Following this paper https://arxiv.org/pdf/1906.09006.pdf, example 3.1, it seems that $$\text{Nat}(\mathscr{F},\mathscr{F})$$ should be the free group on one generator, also known as $$\mathbb{Z}$$, the morphism of monoids $$\alpha : \mathbb{Z} \to \text{Nat}(\mathscr{F},\mathscr{F})$$ is given by $$\alpha(n)_G:\mathscr{F}(G) \to \mathscr{F}(G), g\mapsto g^n$$. Which is natural in $$G$$. It is clearly injective.

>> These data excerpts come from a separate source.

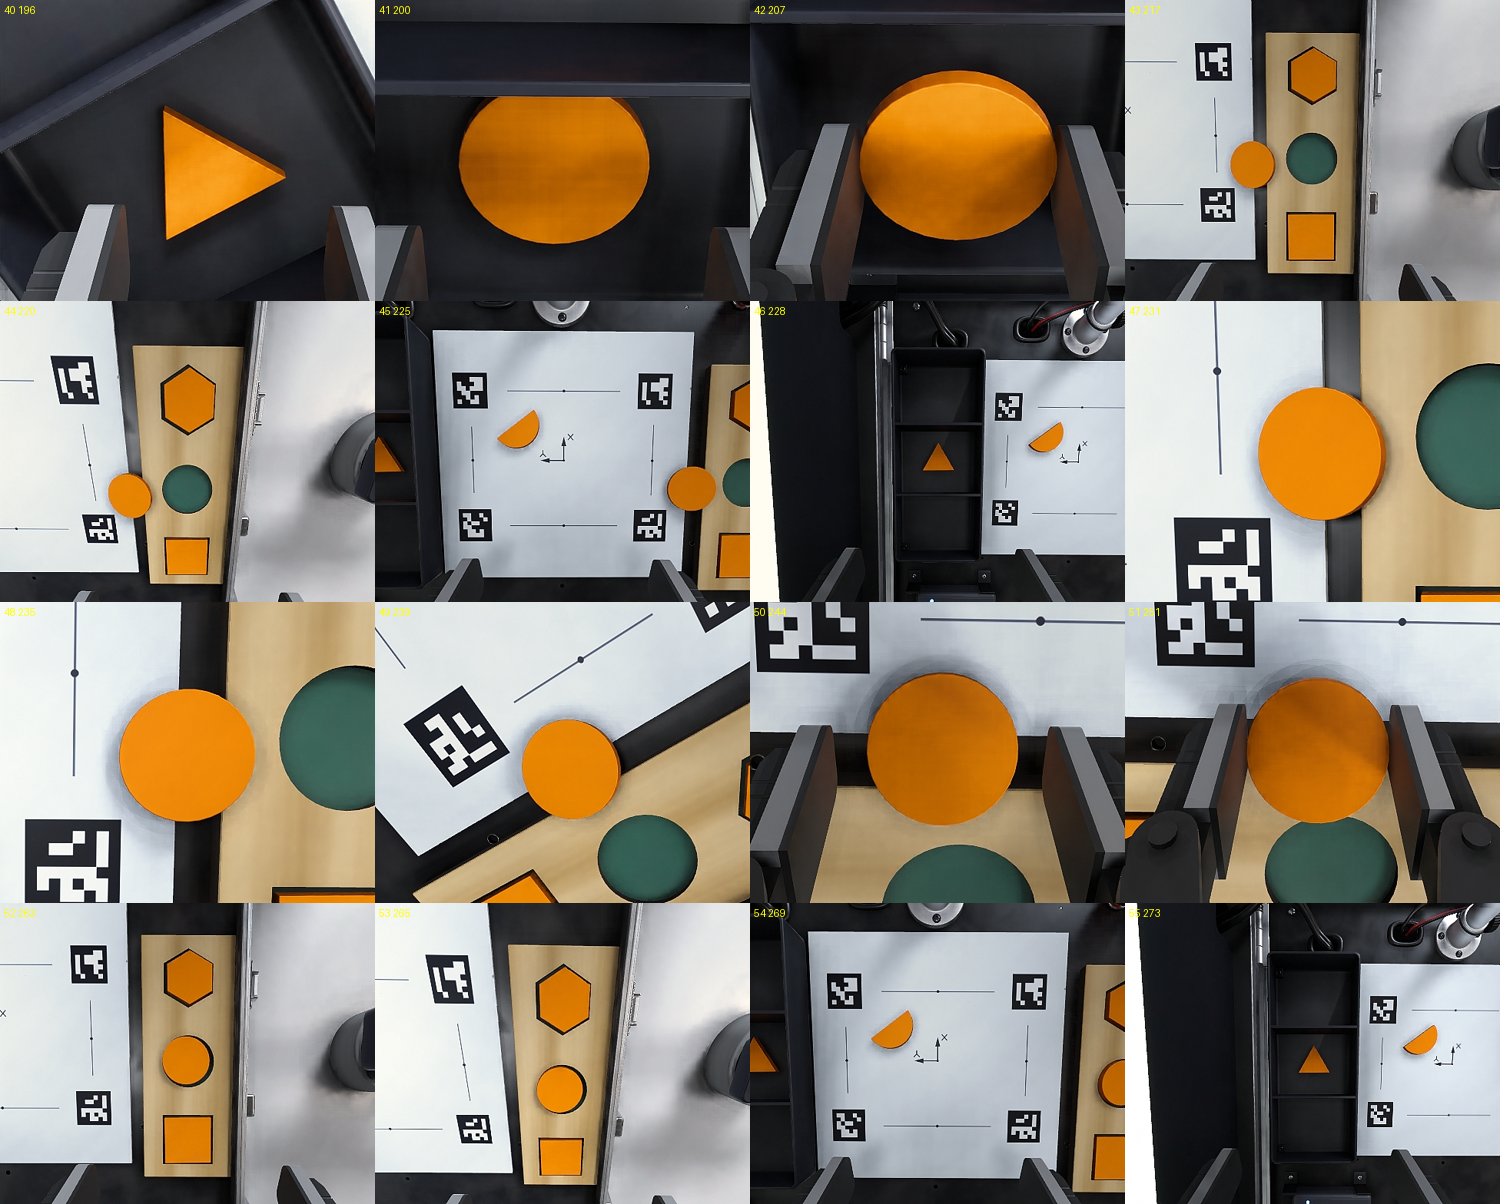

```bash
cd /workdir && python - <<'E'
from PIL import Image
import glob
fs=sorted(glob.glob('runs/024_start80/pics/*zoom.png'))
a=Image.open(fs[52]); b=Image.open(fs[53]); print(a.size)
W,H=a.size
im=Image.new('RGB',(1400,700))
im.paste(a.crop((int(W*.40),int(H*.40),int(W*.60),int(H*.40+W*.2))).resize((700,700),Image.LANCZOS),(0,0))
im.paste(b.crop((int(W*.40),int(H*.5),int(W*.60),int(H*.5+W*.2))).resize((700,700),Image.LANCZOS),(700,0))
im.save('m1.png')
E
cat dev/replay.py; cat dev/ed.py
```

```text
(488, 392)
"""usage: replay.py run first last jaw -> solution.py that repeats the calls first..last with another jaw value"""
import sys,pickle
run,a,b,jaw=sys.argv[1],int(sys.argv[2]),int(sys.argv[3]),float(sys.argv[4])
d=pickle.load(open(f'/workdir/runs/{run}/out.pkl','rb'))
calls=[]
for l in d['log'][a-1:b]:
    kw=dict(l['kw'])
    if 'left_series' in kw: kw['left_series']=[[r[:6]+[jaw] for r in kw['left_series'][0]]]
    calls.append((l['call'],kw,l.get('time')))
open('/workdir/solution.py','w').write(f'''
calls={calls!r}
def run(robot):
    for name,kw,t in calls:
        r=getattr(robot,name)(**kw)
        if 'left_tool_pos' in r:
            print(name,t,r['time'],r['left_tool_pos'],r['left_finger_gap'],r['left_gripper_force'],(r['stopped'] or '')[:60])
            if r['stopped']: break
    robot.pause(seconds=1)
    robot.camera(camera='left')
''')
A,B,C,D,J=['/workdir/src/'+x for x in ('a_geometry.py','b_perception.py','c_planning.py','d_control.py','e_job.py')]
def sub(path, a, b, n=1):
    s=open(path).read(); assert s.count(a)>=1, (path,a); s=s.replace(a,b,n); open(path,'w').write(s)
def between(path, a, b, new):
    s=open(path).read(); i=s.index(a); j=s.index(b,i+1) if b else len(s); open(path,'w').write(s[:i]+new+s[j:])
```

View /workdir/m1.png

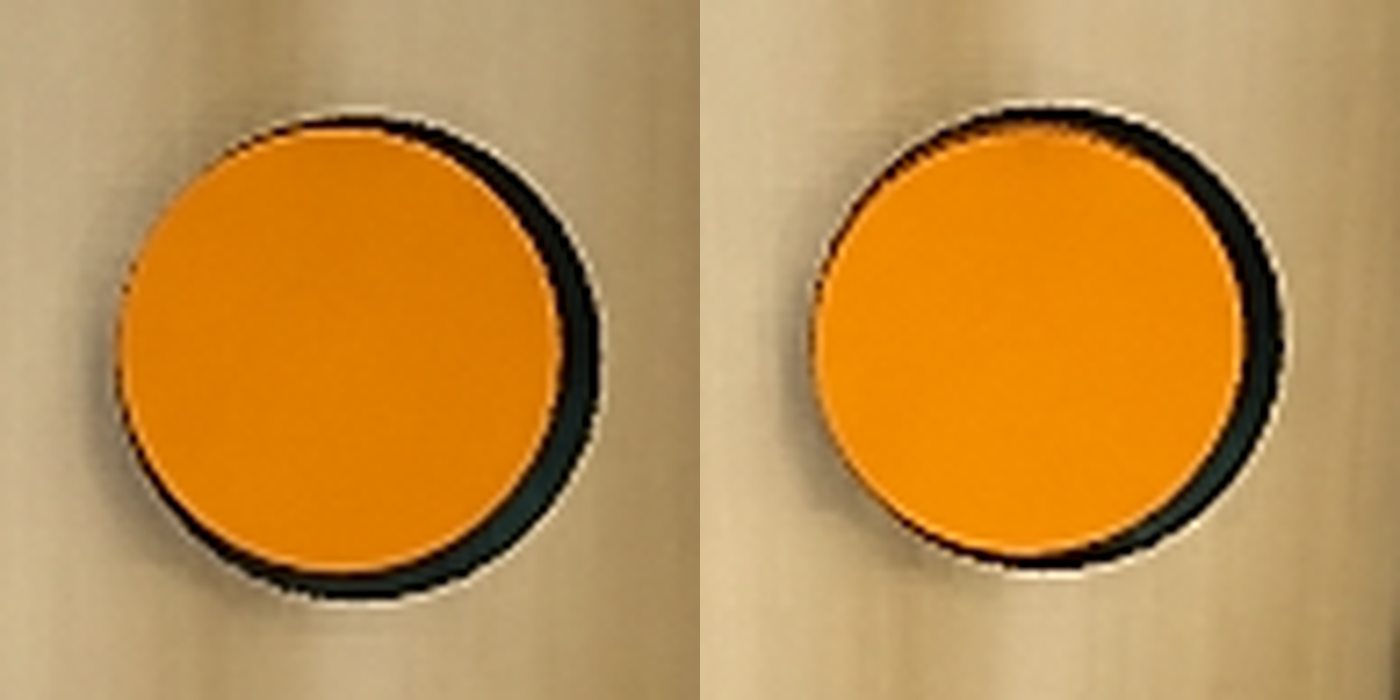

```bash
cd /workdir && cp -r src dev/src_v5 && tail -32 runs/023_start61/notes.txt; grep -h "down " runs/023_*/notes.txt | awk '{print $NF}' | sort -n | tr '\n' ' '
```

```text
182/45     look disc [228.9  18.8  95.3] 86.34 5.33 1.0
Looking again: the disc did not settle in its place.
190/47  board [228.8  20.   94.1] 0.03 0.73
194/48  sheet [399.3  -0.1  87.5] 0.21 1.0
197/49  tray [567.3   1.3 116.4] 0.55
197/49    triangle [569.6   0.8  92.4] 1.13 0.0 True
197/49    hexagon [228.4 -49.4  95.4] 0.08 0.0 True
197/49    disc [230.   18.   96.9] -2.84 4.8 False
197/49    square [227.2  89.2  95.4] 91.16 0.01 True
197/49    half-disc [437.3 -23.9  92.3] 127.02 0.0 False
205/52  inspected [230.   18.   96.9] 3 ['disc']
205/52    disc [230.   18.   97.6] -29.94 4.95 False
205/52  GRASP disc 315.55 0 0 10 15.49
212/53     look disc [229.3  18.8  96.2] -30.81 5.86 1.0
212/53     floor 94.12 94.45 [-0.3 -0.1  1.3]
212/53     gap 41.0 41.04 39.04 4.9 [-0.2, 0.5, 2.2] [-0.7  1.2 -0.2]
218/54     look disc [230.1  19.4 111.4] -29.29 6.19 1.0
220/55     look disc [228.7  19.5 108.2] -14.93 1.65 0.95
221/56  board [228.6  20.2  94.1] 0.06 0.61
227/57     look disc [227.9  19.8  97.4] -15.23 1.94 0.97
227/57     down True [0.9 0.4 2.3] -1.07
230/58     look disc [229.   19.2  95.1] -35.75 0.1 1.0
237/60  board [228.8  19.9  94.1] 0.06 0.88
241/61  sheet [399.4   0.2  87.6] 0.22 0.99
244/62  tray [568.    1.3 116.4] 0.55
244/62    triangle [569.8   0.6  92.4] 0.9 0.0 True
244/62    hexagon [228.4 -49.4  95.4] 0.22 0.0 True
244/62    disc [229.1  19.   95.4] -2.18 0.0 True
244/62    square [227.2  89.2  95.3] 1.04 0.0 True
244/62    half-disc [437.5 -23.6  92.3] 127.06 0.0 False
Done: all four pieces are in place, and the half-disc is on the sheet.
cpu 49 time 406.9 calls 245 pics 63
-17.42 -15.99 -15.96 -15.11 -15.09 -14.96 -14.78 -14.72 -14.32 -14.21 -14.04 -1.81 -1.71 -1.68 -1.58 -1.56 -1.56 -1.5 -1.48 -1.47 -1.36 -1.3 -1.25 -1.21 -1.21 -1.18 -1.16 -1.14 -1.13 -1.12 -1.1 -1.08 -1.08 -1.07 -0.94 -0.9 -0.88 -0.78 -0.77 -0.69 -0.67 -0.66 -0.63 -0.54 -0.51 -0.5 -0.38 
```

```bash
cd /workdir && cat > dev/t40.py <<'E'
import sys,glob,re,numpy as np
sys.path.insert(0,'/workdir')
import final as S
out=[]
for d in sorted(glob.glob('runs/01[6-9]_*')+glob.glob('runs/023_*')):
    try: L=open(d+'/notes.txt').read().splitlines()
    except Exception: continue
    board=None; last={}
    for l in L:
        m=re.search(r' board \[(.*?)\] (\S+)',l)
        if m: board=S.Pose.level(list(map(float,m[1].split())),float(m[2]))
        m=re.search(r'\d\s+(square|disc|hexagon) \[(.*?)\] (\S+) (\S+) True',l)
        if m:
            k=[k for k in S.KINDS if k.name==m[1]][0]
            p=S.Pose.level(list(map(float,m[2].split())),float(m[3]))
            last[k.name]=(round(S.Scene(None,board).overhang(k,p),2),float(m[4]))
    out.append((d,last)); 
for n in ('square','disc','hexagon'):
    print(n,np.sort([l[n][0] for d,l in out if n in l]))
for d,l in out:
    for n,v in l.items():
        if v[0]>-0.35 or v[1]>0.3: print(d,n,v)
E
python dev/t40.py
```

Actually there is a better way to see all this :

The forgetful functor $$\mathscr{F}$$ is corepresentable by $$\mathbb{Z}$$, i.e. $$\mathscr{F}(G) = \text{Hom}_{\text{Grp}}(\mathbb{Z},G)$$, so $$\text{Nat}(\mathscr{F},\mathscr{F}) \simeq \text{Nat}(\text{Hom}_{\text{Grp}}(\mathbb{Z},-),\text{Hom}_{\text{Grp}}(\mathbb{Z},-))\simeq \text{Hom}_{\text{Grp}}(\mathbb{Z},\mathbb{Z}) \simeq \mathbb{Z},$$ The last isomorphism is given by the fact that any group homomorphism from $$\mathbb{Z} \to \mathbb{Z}$$ is given by multiplication by some $$n\in \mathbb{Z}$$, and the former isomorphism is given by Yoneda lemma.